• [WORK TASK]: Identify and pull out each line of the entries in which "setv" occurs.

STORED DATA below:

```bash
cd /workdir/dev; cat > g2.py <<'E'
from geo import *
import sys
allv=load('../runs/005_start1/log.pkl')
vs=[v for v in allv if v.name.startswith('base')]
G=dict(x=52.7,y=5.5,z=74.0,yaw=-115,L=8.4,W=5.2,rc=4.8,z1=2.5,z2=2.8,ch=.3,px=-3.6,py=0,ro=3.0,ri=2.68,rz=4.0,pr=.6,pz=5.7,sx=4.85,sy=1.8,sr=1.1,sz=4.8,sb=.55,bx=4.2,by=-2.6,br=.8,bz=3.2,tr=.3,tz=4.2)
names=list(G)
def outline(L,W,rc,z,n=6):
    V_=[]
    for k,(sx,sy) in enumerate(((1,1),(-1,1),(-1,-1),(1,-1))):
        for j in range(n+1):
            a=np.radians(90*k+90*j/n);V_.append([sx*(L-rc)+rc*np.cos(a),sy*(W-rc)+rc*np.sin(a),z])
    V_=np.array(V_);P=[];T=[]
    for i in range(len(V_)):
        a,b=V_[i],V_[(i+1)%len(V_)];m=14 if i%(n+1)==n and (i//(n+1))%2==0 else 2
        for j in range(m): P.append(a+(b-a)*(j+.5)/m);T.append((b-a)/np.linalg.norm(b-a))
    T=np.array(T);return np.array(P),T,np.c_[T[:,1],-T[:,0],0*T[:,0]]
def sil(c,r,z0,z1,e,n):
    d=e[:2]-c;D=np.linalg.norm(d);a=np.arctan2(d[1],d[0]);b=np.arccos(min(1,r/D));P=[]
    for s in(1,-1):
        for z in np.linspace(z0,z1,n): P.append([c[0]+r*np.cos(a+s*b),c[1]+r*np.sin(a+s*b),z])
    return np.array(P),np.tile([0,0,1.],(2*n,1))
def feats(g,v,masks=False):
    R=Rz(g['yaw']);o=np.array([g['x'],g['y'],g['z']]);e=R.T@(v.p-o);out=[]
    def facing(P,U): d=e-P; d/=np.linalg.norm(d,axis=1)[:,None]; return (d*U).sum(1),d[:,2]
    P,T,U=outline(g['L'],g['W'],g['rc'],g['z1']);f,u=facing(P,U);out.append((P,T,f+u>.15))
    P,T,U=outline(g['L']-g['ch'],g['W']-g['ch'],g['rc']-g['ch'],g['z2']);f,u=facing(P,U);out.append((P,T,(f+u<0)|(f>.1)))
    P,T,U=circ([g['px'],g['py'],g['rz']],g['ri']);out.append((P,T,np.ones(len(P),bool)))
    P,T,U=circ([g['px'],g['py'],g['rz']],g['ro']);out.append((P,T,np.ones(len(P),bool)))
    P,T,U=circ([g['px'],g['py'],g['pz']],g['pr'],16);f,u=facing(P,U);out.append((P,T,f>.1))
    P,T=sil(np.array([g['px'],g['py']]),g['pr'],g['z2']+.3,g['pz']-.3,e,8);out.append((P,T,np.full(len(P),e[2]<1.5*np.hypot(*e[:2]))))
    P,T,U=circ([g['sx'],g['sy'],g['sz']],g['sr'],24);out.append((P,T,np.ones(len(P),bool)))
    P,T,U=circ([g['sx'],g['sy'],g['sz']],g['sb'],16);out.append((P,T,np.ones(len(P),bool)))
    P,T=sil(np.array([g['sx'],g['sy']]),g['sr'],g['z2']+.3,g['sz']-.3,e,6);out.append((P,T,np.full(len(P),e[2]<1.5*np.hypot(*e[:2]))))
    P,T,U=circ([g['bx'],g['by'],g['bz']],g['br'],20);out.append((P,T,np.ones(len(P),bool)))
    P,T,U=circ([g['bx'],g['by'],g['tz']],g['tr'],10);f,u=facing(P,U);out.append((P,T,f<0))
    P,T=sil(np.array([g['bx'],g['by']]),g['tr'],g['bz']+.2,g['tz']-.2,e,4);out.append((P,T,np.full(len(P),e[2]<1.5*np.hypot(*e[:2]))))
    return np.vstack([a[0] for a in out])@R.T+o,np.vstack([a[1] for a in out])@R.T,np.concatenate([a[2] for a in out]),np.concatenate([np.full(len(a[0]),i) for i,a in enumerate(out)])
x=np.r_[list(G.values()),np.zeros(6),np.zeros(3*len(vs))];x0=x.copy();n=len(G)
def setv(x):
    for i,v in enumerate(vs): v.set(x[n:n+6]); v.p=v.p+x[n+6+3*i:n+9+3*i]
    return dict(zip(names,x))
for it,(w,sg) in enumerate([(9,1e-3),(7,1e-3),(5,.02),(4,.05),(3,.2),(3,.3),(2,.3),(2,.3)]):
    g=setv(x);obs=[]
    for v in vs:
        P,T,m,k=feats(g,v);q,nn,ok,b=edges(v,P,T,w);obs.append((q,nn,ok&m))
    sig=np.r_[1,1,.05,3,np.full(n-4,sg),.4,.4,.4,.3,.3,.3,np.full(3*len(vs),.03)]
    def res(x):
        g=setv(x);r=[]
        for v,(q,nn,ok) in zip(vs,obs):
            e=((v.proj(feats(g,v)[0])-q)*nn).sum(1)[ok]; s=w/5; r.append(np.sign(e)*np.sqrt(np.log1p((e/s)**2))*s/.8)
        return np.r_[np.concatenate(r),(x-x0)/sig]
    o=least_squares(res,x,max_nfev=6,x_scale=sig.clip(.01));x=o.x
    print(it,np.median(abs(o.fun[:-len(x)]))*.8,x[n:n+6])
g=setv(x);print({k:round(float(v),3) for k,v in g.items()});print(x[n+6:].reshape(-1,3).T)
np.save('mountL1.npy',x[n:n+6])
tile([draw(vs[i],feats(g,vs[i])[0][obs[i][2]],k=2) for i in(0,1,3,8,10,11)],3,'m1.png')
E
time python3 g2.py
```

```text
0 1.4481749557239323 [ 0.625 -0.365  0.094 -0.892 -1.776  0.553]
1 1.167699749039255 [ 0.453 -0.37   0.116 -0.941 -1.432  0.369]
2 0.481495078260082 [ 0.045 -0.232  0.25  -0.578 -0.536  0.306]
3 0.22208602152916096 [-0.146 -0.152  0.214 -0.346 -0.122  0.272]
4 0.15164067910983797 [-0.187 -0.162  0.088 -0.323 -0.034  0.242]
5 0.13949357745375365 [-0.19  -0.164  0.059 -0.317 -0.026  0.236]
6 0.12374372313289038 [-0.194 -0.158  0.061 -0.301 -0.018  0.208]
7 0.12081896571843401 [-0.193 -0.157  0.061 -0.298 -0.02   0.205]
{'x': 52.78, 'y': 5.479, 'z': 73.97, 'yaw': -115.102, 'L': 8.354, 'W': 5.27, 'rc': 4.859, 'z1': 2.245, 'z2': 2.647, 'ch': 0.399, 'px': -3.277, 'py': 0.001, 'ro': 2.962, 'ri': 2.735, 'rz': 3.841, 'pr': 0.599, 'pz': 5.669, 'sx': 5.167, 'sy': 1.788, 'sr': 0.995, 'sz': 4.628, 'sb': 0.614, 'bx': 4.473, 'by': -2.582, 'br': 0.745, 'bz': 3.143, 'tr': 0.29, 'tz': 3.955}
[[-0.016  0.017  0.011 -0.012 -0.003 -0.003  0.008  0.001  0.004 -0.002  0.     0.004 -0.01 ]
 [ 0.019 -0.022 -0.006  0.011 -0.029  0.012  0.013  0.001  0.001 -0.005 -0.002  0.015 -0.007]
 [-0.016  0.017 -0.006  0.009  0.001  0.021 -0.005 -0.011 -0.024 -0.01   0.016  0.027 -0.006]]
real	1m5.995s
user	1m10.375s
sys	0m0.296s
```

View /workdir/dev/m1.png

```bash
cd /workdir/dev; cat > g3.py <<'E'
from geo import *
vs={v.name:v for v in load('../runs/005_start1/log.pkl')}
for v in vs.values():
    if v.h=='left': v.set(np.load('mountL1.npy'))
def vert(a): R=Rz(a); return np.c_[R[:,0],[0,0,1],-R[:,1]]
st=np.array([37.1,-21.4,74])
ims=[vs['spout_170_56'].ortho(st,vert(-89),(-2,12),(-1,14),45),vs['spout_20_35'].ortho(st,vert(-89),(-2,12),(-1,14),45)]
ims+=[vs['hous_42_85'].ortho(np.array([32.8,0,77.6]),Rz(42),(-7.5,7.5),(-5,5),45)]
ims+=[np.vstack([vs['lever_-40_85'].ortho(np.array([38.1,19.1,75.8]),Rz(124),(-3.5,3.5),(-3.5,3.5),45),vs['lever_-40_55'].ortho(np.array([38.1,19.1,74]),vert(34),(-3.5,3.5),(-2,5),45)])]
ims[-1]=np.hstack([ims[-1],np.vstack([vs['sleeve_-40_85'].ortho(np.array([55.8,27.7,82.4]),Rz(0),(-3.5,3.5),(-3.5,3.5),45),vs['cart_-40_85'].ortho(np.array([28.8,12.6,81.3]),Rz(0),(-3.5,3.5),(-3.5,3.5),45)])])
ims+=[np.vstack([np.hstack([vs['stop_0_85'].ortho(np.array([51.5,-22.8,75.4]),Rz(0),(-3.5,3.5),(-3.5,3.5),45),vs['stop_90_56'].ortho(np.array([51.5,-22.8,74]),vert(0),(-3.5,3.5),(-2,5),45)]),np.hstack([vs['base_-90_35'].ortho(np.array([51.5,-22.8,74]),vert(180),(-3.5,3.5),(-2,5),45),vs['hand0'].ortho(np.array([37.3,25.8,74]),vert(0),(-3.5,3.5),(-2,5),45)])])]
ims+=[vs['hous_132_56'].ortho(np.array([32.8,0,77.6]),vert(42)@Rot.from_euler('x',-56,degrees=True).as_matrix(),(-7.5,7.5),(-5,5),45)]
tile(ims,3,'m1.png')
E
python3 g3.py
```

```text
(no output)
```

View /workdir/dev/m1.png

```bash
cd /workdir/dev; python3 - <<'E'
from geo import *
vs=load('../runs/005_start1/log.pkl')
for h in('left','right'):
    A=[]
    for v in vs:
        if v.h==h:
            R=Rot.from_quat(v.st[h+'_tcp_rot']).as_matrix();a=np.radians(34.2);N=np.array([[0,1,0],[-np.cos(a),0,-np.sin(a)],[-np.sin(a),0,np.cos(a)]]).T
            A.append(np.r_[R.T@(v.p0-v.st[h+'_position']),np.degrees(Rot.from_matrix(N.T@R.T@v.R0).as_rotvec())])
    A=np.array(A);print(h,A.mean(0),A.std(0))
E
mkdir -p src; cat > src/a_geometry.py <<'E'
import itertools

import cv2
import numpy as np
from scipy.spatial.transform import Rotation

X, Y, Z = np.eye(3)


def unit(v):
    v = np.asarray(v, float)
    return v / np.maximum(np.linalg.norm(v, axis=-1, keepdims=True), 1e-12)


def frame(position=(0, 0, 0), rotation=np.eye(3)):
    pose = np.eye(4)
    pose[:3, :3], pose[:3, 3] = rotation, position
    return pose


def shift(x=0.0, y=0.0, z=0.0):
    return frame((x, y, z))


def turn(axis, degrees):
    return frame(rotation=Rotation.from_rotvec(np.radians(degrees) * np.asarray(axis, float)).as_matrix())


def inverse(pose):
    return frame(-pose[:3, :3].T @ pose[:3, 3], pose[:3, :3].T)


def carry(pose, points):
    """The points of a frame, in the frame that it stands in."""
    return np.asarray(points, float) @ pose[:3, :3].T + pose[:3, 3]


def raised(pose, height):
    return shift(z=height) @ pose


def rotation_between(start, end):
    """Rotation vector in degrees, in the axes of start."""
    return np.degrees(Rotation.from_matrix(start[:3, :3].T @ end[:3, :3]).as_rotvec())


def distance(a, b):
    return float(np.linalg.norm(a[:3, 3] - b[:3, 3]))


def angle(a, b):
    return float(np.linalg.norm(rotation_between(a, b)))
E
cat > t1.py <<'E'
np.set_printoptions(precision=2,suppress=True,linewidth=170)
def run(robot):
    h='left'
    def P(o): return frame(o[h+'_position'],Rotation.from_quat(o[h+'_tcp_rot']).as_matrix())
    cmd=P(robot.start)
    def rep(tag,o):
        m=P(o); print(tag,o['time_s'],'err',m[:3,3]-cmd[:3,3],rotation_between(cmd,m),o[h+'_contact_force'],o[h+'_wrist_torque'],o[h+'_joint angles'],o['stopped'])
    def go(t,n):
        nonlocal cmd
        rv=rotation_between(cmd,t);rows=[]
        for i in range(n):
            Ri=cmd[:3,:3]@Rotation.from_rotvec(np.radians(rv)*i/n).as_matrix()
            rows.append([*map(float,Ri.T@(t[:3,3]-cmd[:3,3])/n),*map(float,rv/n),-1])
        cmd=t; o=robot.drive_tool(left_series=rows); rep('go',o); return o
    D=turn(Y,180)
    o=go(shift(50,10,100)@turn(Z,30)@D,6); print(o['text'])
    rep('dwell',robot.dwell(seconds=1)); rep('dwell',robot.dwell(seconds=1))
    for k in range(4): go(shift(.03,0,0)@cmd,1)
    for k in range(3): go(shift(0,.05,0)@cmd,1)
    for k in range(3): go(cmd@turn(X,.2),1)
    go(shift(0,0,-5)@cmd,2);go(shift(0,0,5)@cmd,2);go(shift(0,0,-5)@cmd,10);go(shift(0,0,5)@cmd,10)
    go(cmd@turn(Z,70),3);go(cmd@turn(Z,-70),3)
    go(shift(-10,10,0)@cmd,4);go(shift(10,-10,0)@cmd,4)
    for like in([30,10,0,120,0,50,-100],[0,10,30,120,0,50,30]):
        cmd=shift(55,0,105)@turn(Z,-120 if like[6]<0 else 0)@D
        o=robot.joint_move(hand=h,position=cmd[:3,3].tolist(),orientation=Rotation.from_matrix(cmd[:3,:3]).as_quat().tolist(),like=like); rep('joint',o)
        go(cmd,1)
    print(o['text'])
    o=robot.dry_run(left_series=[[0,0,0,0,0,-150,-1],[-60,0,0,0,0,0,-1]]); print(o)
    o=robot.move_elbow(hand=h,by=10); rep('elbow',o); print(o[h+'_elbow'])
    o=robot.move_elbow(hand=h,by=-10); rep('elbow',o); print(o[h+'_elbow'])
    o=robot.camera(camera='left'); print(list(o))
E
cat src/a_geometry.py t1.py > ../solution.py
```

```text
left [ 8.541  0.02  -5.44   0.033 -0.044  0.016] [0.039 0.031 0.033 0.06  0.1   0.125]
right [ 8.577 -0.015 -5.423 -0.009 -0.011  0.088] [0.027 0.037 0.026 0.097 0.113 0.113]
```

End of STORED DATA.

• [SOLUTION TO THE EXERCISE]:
def setv(x):
    g=setv(x);obs=[]
        g=setv(x);r=[]
g=setv(x);print({k:round(float(v),3) for k,v in g.items()});print(x[n+6:].reshape(-1,3).T)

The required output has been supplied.